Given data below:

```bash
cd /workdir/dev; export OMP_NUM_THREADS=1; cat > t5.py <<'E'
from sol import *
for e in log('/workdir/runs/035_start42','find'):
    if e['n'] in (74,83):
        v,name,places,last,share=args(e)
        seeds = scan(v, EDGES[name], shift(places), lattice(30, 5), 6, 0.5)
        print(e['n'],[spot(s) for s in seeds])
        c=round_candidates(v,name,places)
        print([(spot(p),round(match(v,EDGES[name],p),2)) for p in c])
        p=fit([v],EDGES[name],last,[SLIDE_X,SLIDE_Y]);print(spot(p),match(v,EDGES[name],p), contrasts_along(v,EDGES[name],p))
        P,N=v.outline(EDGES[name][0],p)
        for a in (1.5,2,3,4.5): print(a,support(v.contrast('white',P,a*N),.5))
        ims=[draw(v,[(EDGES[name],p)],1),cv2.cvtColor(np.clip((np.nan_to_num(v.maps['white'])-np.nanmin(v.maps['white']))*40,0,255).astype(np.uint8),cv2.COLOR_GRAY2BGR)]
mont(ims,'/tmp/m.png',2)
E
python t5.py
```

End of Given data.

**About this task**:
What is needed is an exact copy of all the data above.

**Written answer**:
```bash
cd /workdir/dev; export OMP_NUM_THREADS=1; cat > t5.py <<'E'
from sol import *
for e in log('/workdir/runs/035_start42','find'):
    if e['n'] in (74,83):
        v,name,places,last,share=args(e)
        seeds = scan(v, EDGES[name], shift(places), lattice(30, 5), 6, 0.5)
        print(e['n'],[spot(s) for s in seeds])
        c=round_candidates(v,name,places)
        print([(spot(p),round(match(v,EDGES[name],p),2)) for p in c])
        p=fit([v],EDGES[name],last,[SLIDE_X,SLIDE_Y]);print(spot(p),match(v,EDGES[name],p), contrasts_along(v,EDGES[name],p))
        P,N=v.outline(EDGES[name][0],p)
        for a in (1.5,2,3,4.5): print(a,support(v.contrast('white',P,a*N),.5))
        ims=[draw(v,[(EDGES[name],p)],1),cv2.cvtColor(np.clip((np.nan_to_num(v.maps['white'])-np.nanmin(v.maps['white']))*40,0,255).astype(np.uint8),cv2.COLOR_GRAY2BGR)]
mont(ims,'/tmp/m.png',2)
E
python t5.py
```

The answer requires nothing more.